If you're looking for details on using word vectors and semantic similarity, check out the linguistic features docs.

The key difference between word vectors and contextual language models such as transformers is that word vectors model lexical types, rather than tokens. If you have a list of terms with no context around them, a transformer model like BERT can't really help you. BERT is designed to understand language in context, which isn't what you have. A word vectors table will be a much better fit for your task. However, if you do have words in context — whole sentences or paragraphs of running text — word vectors will only provide a very rough approximation of what the text is about.

Word vectors are also very computationally efficient, as they map a word to a vector with a single indexing operation. Word vectors are therefore useful as a way to improve the accuracy of neural network models, especially models that are small or have received little or no pretraining. In spaCy, word vector tables are only used as static features. spaCy does not backpropagate gradients to the pretrained word vectors table. The static vectors table is usually used in combination with a smaller table of learned task-specific embeddings.

Word vectors are not compatible with most transformer models, but if you're training another type of NLP network, it's almost always worth adding word vectors to your model. As well as improving your final accuracy, word vectors often make experiments more consistent, as the accuracy you reach will be less sensitive to how the network is randomly initialized. High variance due to random chance can slow down your progress significantly, as you need to run many experiments to filter the signal from the noise.

Word vector features need to be enabled prior to training, and the same word vectors table will need to be available at runtime as well. You cannot add word vector features once the model has already been trained, and you usually cannot replace one word vectors table with another without causing a significant loss of performance.

Shared embedding layers

Pipeline components using a shared embedding component vs. independent embedding layers

Shared Independent
smaller: models only need to include a single copy of the embeddings larger: models need to include the embeddings for each component
faster: slower:
less composable: all components require the same embedding component in the pipeline modular: components can be moved and swapped freely

Pipeline components listening to shared embedding component

Using transformer models

Transformers are a family of neural network architectures that compute dense, context-sensitive representations for the tokens in your documents. Downstream models in your pipeline can then use these representations as input features to improve their predictions. You can connect multiple components to a single transformer model, with any or all of those components giving feedback to the transformer to fine-tune it to your tasks. spaCy's transformer support interoperates with PyTorch and the HuggingFace transformers library, giving you access to thousands of pretrained models for your pipelines. There are many great guides to transformer models, but for practical purposes, you can simply think of them as a drop-in replacement that let you achieve higher accuracy in exchange for higher training and runtime costs.

Setup and installation

System requirements

We recommend an NVIDIA GPU with at least 10GB of memory in order to work with transformer models. Make sure your GPU drivers are up to date and you have CUDA v9+ installed.
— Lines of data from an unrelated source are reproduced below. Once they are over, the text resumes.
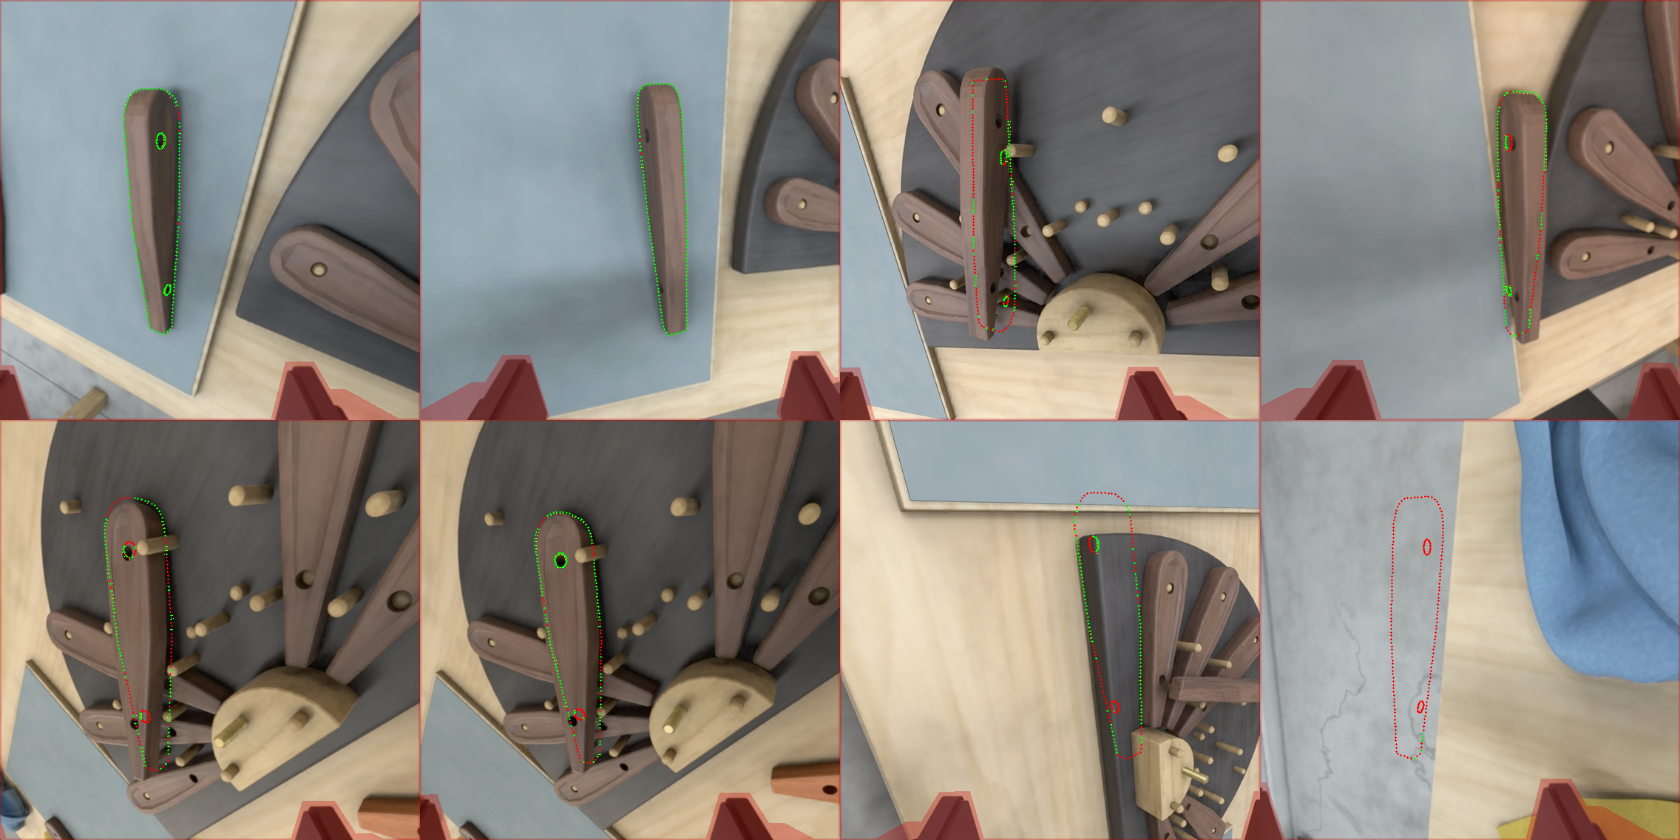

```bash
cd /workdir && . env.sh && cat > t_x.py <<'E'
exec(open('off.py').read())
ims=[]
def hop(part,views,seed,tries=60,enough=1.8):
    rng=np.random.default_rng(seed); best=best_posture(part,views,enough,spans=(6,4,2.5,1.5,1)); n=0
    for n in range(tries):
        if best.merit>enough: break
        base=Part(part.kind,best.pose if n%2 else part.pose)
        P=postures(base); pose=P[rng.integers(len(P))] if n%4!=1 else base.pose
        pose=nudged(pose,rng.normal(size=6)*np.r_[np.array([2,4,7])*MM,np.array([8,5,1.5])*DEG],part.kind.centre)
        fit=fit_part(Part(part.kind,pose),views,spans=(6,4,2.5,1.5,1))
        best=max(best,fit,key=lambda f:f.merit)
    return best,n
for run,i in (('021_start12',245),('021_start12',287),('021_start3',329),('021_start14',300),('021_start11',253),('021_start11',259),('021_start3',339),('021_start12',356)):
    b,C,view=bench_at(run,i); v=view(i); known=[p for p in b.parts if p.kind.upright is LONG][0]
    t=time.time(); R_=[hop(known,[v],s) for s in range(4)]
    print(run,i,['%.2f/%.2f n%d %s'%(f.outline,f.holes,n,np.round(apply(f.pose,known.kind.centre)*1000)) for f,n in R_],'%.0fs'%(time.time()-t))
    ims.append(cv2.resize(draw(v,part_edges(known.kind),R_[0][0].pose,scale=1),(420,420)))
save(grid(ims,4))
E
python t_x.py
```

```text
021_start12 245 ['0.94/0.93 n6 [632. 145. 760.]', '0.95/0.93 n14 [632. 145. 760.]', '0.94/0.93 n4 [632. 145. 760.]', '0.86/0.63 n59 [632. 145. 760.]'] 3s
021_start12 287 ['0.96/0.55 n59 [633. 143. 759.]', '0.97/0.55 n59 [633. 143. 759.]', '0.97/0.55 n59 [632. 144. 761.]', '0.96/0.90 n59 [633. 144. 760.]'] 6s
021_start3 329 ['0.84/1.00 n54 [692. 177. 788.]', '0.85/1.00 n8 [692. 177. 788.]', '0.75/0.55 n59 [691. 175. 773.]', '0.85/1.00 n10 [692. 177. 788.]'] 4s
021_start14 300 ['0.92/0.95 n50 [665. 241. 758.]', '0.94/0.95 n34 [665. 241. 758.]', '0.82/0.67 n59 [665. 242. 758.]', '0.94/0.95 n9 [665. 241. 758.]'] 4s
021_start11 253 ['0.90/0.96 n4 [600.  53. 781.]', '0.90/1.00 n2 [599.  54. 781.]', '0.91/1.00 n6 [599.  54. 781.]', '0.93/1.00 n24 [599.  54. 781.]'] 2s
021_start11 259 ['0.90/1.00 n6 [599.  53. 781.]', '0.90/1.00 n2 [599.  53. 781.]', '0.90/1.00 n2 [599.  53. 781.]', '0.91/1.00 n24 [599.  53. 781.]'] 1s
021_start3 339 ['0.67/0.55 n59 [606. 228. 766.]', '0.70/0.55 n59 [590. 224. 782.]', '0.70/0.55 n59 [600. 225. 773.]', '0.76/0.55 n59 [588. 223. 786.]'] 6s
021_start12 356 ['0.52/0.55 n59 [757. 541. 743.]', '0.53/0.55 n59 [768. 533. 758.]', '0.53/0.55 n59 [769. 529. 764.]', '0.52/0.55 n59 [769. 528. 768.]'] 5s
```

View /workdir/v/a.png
The exact requirements will depend on the transformer model. Training a transformer-based model without a GPU will be too slow for most practical purposes.

Provisioning a new machine will require about 5GB of data to be downloaded: 3GB CUDA runtime, 800MB PyTorch, 400MB CuPy, 500MB weights, 200MB spaCy and dependencies.

Once you have CUDA installed, you'll need to install two pip packages, cupy and spacy-transformers. cupy is just like numpy, but for GPU. The best way to install it is to choose a wheel that matches the version of CUDA you're using. You may also need to set the CUDA_PATH environment variable if your CUDA runtime is installed in a non-standard location. Putting it all together, if you had installed CUDA 10.2 in /opt/nvidia/cuda, you would run:

### Installation with CUDA
$ export CUDA_PATH="/opt/nvidia/cuda"
$ pip install cupy-cuda102
$ pip install spacy-transformers

Runtime usage

Transformer models can be used as drop-in replacements for other types of neural networks, so your spaCy pipeline can include them in a way that's completely invisible to the user. Users will download, load and use the model in the standard way, like any other spaCy pipeline. Instead of using the transformers as subnetworks directly, you can also use them via the Transformer pipeline component.

The processing pipeline with the transformer component

The Transformer component sets the Doc._.trf_data extension attribute, which lets you access the transformers outputs at runtime.

$ python -m spacy download en_core_trf_lg
### Example
import spacy
from thinc.api import use_pytorch_for_gpu_memory, require_gpu

# Use the GPU, with memory allocations directed via PyTorch.
# This prevents out-of-memory errors that would otherwise occur from competing
# memory pools.
use_pytorch_for_gpu_memory()
require_gpu(0)

nlp = spacy.load("en_core_trf_lg")
for doc in nlp.pipe(["some text", "some other text"]):
    tokvecs = doc._.trf_data.tensors[-1]

You can also customize how the Transformer component sets annotations onto the Doc, by customizing the annotation_setter. This callback will be called with the raw input and output data for the whole batch, along with the batch of Doc objects, allowing you to implement whatever you need. The annotation setter is called with a batch of Doc objects and a FullTransformerBatch containing the transformers data for the batch.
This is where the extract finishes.